Hartford Reduces Year-End Capital Margin Forecast (Update1)
By Linda Shen
November 3, 2008
Nov. 3 (Bloomberg) -- Hartford Financial Services Group Inc., the insurer that got an investment from Germany's Allianz SE in October, said its year-end capital margin may be lower than previously forecast because of declining stock prices.
Hartford will have $2 billion more than required to qualify for an AA rating if the Standard & Poor's 500 Index is at 900 on Dec. 31, the insurer said in a statement today. That compares with a $3.5 billion estimate on Oct. 6, after the Allianz transaction was announced, a projection based on the S&P reaching at 1,165 at yearend.
Slumping equity markets are pressuring results at life insurers because they guarantee minimum payments on some stock- based retirement investments even when benchmark indexes fall. Hartford, based in the Connecticut city of the same name, recorded a $932 million charge tied to its retirement products in the third quarter. The S&P has plunged 34 percent this year.
Hartford is ``financially strong and well capitalized,'' and has ``access to additional sources of capital without tapping public markets or other capital raising options,'' the firm said.

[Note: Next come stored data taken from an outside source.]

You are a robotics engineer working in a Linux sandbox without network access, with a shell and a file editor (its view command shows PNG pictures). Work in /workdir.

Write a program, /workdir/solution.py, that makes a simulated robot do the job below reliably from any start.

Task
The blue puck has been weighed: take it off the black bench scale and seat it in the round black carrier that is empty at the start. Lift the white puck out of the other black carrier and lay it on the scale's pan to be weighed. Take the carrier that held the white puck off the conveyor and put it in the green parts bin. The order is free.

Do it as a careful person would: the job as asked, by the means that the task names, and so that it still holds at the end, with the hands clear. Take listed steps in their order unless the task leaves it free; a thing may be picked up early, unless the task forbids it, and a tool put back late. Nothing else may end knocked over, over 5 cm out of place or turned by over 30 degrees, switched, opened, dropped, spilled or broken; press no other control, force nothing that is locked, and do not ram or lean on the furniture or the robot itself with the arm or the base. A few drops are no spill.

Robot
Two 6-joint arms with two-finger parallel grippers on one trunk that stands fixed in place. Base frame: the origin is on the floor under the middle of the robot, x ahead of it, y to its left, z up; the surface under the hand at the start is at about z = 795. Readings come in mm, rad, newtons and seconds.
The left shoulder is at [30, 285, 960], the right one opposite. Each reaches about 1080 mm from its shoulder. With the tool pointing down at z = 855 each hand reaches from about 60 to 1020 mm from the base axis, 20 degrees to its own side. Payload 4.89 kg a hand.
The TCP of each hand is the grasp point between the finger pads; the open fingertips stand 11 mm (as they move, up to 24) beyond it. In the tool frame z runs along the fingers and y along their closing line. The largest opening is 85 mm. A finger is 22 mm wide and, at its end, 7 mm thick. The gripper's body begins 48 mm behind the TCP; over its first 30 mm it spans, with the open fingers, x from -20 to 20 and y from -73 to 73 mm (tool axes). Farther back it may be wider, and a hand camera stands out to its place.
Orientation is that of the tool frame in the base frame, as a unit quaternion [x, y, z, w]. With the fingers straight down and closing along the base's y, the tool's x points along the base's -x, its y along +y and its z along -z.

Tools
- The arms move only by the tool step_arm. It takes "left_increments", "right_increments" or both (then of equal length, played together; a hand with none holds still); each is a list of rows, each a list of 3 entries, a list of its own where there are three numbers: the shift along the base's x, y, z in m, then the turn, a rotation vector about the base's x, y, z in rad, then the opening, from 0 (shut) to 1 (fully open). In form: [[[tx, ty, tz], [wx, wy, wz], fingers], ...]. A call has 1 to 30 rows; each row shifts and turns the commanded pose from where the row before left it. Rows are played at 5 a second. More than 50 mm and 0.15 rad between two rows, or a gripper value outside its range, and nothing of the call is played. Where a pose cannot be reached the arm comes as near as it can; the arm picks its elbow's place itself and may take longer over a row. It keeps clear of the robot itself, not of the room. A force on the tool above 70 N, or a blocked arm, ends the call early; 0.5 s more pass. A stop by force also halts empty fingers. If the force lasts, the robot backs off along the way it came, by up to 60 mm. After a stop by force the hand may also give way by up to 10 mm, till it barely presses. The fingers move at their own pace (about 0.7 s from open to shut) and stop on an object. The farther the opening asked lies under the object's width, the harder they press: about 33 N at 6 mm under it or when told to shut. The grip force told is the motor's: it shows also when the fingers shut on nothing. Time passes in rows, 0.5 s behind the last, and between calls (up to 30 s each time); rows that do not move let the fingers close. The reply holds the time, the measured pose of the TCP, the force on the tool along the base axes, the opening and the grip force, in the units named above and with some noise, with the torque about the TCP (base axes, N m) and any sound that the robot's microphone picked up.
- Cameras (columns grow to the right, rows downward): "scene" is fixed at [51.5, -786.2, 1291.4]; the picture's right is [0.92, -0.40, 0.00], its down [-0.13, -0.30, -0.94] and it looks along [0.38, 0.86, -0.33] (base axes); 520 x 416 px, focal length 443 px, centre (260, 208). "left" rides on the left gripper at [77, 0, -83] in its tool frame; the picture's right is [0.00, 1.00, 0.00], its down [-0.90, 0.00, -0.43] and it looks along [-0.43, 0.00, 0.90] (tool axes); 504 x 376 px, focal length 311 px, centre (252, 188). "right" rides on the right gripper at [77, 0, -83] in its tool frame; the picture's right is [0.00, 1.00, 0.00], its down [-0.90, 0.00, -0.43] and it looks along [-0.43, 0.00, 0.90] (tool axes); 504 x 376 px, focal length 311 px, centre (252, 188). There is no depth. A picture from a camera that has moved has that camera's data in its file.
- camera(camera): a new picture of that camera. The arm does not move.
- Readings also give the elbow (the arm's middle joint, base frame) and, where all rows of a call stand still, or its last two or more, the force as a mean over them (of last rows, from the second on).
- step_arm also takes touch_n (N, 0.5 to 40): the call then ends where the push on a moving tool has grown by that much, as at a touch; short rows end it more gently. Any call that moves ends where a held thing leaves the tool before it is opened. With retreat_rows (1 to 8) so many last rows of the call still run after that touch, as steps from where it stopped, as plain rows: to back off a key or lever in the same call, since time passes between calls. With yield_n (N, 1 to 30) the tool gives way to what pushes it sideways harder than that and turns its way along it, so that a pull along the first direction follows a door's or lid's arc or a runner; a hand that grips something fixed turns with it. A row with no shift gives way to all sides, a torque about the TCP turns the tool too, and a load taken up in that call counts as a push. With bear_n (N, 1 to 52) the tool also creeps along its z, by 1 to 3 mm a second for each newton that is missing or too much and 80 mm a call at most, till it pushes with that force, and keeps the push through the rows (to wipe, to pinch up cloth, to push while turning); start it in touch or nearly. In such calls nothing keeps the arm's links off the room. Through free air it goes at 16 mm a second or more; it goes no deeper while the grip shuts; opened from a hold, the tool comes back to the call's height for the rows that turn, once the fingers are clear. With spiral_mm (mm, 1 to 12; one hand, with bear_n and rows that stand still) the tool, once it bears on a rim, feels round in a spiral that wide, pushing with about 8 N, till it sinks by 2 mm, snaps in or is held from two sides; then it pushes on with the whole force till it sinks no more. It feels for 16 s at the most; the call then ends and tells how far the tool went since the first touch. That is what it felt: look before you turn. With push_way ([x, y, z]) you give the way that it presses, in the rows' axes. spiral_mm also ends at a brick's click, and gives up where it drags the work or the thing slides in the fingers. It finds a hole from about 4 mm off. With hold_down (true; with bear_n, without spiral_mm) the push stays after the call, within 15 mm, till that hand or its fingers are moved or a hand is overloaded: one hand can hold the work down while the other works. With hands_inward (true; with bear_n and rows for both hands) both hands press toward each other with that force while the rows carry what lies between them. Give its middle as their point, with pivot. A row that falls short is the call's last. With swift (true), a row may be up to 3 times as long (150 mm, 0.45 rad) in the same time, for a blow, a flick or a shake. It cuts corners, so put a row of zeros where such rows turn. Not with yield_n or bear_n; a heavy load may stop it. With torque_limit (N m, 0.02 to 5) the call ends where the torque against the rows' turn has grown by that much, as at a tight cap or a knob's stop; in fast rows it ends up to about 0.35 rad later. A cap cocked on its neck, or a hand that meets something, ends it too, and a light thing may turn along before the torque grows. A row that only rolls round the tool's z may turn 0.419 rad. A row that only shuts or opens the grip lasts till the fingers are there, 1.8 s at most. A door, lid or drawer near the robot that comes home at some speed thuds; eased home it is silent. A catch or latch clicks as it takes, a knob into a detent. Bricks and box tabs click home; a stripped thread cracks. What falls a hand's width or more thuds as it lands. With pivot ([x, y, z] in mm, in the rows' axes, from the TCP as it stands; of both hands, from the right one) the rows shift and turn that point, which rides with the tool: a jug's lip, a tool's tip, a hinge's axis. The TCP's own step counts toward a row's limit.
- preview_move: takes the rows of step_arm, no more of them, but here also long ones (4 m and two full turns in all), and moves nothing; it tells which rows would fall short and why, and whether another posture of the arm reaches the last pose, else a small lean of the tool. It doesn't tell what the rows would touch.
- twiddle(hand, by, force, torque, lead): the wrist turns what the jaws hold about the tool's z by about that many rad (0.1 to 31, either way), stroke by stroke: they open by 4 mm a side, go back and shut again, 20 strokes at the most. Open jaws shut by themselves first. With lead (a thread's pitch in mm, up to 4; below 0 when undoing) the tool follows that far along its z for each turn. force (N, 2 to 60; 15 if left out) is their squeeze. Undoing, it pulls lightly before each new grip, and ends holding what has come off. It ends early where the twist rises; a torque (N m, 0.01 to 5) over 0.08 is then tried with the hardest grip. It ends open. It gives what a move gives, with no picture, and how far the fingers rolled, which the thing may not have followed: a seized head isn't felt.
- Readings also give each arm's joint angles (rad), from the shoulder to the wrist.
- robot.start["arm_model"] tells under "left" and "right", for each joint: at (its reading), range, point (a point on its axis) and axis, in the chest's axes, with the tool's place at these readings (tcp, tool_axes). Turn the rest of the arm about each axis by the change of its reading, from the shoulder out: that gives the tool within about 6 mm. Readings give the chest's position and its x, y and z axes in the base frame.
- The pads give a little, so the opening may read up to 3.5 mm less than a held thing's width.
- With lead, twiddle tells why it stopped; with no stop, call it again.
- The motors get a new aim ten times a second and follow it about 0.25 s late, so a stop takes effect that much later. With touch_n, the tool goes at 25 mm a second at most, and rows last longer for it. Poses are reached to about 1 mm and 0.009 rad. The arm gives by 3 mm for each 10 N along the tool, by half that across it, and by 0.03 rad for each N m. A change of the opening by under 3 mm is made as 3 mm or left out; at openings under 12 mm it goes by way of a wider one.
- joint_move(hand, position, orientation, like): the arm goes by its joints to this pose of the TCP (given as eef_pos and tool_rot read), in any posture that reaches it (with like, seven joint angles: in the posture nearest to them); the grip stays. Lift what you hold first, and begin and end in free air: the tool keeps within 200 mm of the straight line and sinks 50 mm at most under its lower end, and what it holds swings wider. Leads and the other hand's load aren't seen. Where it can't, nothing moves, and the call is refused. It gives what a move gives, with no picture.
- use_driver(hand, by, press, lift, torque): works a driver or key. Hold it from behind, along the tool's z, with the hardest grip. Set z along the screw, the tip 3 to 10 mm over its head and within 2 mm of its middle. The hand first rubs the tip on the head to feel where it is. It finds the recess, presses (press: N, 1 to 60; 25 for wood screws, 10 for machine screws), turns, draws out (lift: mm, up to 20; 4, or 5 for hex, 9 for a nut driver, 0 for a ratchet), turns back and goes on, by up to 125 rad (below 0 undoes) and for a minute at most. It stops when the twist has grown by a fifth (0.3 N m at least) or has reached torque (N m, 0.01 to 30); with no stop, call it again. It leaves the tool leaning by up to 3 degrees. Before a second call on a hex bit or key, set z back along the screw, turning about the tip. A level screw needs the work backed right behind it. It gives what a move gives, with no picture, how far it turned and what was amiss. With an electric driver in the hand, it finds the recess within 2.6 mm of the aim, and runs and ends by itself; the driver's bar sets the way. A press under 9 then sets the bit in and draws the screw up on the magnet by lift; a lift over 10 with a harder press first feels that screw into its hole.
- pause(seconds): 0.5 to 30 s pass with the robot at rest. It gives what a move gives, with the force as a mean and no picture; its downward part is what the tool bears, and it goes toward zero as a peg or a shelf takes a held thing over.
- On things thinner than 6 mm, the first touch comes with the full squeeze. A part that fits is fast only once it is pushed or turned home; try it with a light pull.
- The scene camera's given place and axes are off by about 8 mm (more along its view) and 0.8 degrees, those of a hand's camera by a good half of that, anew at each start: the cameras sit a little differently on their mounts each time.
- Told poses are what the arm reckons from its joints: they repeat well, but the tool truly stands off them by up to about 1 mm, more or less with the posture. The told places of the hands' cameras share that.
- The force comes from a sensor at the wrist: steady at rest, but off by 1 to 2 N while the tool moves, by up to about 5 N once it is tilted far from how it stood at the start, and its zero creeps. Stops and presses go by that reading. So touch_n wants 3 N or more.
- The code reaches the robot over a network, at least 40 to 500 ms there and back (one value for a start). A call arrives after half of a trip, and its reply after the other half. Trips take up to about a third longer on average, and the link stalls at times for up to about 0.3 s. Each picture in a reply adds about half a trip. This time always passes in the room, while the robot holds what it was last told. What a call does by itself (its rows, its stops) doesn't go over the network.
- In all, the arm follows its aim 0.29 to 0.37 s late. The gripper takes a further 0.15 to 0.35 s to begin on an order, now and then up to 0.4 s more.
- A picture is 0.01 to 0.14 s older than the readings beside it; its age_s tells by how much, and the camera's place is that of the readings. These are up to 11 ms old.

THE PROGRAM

Hartford advanced 89 cents, or 8.6 percent, to $11.21 in early trading at 8:24 a.m. in New York.
The insurer said it had access to a $500 million contingent credit facility and a $1.9 billion bank credit line and that property and casualty businesses would continue to have capital above the threshold for an AA rating.
Chief Executive Officer Ramani Ayer secured a $2.5 billion investment from Allianz last month to cushion against declines in the insurer's holdings. Hartford, whose stock is down 88 percent this year, was also rocked by the falling value of bonds tied to ailing financial companies. The insurer posted a $2.63 billion loss for the third quarter.